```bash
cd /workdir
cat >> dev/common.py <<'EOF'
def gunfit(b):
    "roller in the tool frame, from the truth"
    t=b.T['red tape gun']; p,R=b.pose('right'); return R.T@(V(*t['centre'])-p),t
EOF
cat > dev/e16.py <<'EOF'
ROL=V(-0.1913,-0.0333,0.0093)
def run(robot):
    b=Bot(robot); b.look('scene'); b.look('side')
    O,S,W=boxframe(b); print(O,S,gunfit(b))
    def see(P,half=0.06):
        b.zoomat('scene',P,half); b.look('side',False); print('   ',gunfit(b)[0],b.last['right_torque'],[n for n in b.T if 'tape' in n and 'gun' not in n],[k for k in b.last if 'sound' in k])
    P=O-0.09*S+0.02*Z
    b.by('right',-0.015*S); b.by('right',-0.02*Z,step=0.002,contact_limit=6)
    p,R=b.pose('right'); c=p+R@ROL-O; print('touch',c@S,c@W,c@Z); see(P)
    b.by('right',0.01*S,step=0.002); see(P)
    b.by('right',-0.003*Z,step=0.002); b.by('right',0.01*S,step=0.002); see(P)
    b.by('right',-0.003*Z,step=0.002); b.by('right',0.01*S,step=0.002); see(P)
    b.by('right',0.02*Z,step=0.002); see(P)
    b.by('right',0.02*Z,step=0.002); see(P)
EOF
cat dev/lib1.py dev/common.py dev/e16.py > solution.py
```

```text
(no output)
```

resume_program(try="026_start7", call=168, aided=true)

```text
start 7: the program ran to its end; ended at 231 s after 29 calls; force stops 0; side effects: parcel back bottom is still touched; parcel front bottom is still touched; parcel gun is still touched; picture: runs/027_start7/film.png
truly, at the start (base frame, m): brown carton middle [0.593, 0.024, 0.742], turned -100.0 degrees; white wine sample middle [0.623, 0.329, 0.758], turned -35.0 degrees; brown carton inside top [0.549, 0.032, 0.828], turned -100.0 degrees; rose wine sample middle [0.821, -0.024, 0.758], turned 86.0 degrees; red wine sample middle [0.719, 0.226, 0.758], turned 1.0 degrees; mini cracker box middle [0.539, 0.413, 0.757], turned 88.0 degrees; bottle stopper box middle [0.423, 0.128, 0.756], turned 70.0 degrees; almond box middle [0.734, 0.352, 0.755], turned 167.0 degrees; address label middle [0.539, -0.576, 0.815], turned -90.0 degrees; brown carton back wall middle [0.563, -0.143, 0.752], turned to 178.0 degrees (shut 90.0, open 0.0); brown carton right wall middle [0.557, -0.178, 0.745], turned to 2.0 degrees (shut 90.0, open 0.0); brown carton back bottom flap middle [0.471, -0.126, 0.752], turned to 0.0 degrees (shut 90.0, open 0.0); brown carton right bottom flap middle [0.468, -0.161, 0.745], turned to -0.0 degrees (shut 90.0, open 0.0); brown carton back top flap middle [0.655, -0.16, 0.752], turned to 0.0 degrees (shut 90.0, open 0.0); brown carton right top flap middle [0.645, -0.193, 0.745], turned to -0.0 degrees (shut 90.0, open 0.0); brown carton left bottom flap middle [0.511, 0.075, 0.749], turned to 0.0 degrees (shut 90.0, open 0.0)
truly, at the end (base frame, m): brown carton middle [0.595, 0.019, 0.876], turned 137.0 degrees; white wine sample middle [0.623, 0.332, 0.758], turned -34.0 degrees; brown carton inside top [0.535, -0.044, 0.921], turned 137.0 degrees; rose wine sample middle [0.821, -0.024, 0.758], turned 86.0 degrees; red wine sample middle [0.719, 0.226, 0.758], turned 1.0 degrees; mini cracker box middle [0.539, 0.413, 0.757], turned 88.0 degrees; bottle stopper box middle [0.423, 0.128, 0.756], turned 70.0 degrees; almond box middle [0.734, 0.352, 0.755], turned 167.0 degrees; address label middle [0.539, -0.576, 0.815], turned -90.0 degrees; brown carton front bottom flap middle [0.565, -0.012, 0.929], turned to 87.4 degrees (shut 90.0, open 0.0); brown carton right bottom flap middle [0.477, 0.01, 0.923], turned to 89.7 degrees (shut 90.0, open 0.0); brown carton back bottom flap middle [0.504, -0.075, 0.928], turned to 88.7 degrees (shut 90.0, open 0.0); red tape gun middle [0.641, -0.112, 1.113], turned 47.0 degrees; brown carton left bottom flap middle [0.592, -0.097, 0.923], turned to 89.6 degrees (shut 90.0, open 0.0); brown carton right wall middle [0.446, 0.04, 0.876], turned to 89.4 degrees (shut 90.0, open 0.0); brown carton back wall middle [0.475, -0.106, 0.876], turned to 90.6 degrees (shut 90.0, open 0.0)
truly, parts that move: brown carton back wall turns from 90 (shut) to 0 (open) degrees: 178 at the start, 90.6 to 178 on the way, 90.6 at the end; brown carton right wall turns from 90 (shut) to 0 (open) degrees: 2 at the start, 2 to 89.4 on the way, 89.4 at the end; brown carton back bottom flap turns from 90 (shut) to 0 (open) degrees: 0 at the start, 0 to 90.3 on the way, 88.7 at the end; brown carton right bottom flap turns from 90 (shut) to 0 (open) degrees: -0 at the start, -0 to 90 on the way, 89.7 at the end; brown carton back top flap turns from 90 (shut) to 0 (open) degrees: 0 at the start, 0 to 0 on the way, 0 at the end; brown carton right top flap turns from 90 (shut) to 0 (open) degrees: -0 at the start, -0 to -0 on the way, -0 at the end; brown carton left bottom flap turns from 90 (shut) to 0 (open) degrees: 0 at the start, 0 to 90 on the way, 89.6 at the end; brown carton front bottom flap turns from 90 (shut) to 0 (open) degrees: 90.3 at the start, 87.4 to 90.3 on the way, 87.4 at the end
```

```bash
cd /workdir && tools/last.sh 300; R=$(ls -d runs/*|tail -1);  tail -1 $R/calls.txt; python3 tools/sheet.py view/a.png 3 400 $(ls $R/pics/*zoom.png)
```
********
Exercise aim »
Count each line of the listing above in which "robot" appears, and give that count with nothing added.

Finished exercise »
2